ONTARIO-Jose “El Nino” Reynoso thought he won the first fight and got his revenge in the rematch against Azusa’s Aris Ambriz while San Bernardino’s Artemio Reyes and Northern California’s Alan Sanchez went to war on Friday.
The junior welterweights stole the night at the Doubletree Hotel in the Thompson Boxing Promotions fight card. Riverside’s Reynoso finally got his win and Reyes got recognition for his toe-to-toe battle that had everybody cheering.
First, in the main event, Reynoso avenged his draw of six months ago when he and Ambriz fought to a draw in a casino fight that caught the eye of many fans in the area. A rematch was made.
“I was hungrier,” said Reynoso (12-3-1) about his performance.
Reynoso’s slick counter punching gave the harder punching Ambriz a lot of problems in the first two rounds. In the third round the Azusa boxer concentrated on the body and that opened things up for his volume punching that turned it a round a bit.
It was a mirage.
From the fourth round on Reynoso used his southpaw stance and defense to fluster Ambriz who tried volume punching but tired a bit and allowed Reynoso to rally with his own volume punching. Ambriz never gave in but Reynoso was like a Rubic’s cube for the taller fighter.
“I just didn’t want them to think he was winning rounds,” said Reynoso. “So I had to let my hands go.”

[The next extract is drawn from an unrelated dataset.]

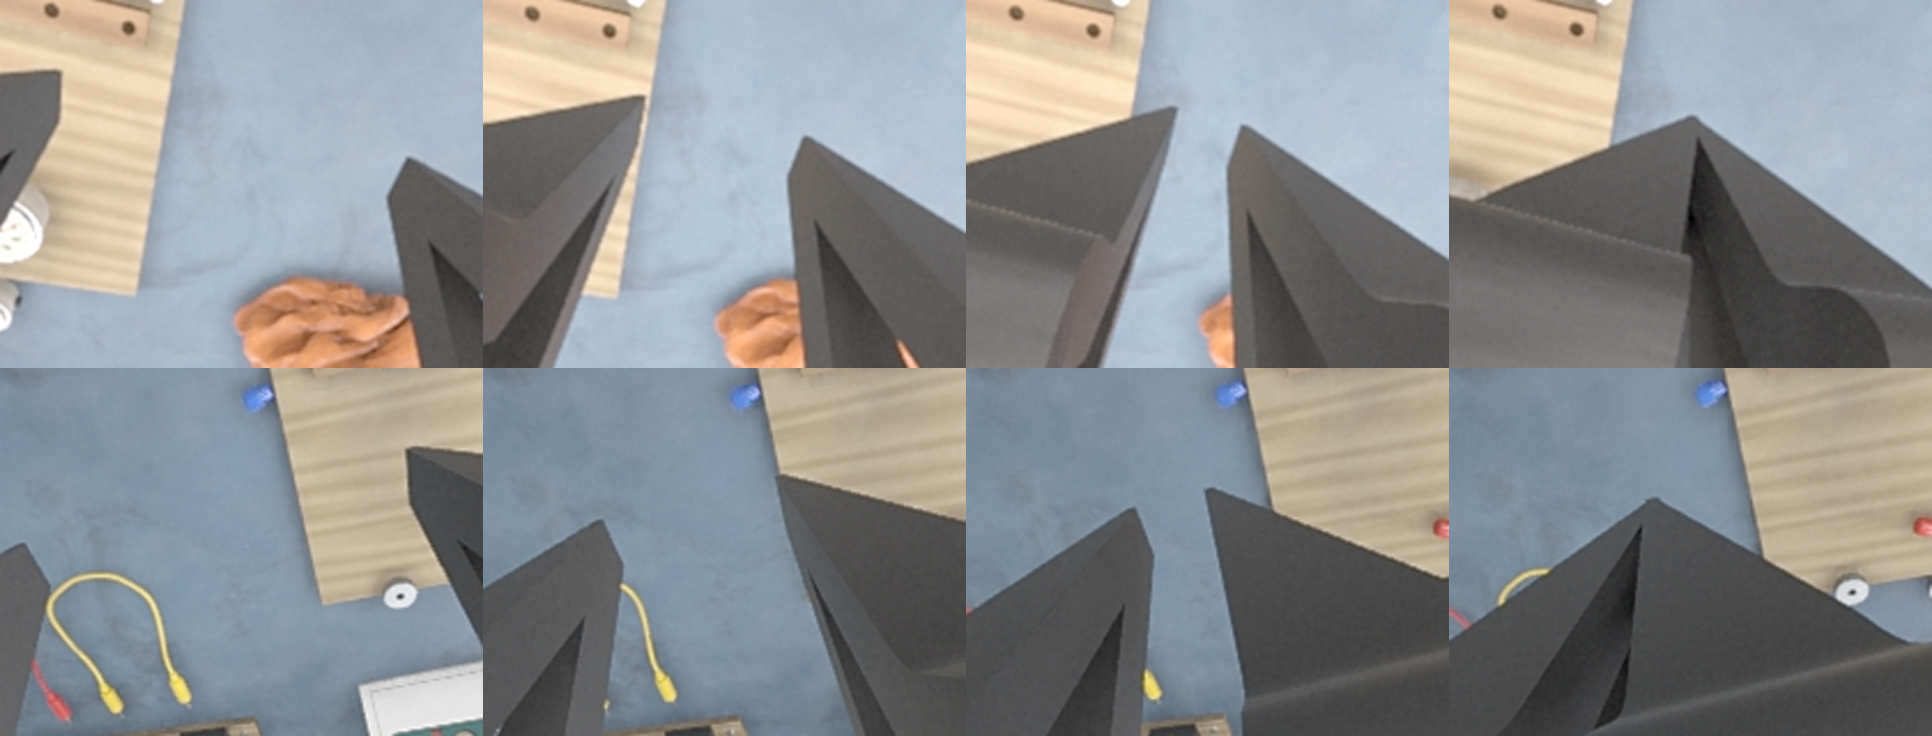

Ambriz (13-1-1, 8 KOs) tried everything he could think of but Reynoso had the antidote for every formula. In the end Reynoso was the sharper and more accurate puncher though he never actually wobbled Ambriz. The fans were rewarded.
Reynoso was given a majority decision win as judge Carla Caiz scored it 76-76, but judges Daniel Zamora saw it 79-73 and John Davis had it 78-74 for the Riverside boxer.
Artemio Wins Decision
San Bernardino’s Reyes (6-1, 5 KOs) started quickly with some solid shots to the head and body. Sanchez (5-2) absorbed big shots but weathered them well in the first round. The Northern Californian tried to rally but wasn’t able to completely turn it around.
Sanchez moved and hit but couldn’t stop Reyes from landing big body punches in the second round. A right uppercut by Sanchez landed but Reyes scored more up and down.
In the third round a cut under the left eye of Reyes showed. Some stiff jabs and brutal body shots scored well for the San Bernardino fighter. Sanchez rallied with a three punch combination. Reyes ended the round with five straight digging blows.
Reyes tired a bit and Sanchez took advantage with some withering uppercuts and right hands. In the fourth and fifth rounds Sanchez turn things around and seemed to have Reyes fighting on his heels.
With a swollen right eye and cut over the left eye, Reyes fought Sanchez blow for blow and was able to slip a few punches while landing his own. Sanchez landed punches too but seldom blocked or slipped many in the final sixth round. That may have convinced the judges who scored it a split decision 58-56 twice for Reyes and 58-56 for Sanchez. It was one of the best fights of the year and definitely the best six round clash at any weight in Southern California.
Though Sanchez lost, he proved to be a very good fighter with a head made of iron.
Reyes stepped up and proved his conditioning was top notch and defense is continuing to improve.
East L.A.’s Aaron Martinez (13-1-1, 3 KOs) survived a bad cut from an accidental head butt to win an eight round welterweight battle against former contender Pavel Miranda (16-5-1, 8 KOs) of Tijuana.
Martinez was the busier fighter and seldom allowed Miranda to out punch him. Round after round Martinez slammed punches through Miranda’s guard. The Tijuana boxer was very cool but never stepped up the pace and suffered a loss by unanimous decision. The judges scored it 80-72, 79-73, 78-74.
Rancho Cucamonga’ s Eric Garcia (5-1-1, 2 KOs) pummeled Oakland’s Daniel Castillo (2-6-1) ceaselessly until referee David Denkin stopped the fight at 2:34 of the first round of a junior middleweight bout. Castillo was never seriously hurt but received too many punches.
Long Beach boxer Cleveland Ishe (1-0) knocked down Pomona’s Antonio Moya (0-1) three times before referee Ray Corona stopped the fight 28 seconds into the second round of a junior middleweight bout. A right hand dropped Moya during an exchange. He survived that and was floored with a left hook but he survived that knockdown too. The second round wasn’t much better for Moya who was met with another left hook that stopped the fight at 28 seconds of the round. It was the pro debut for both fighters.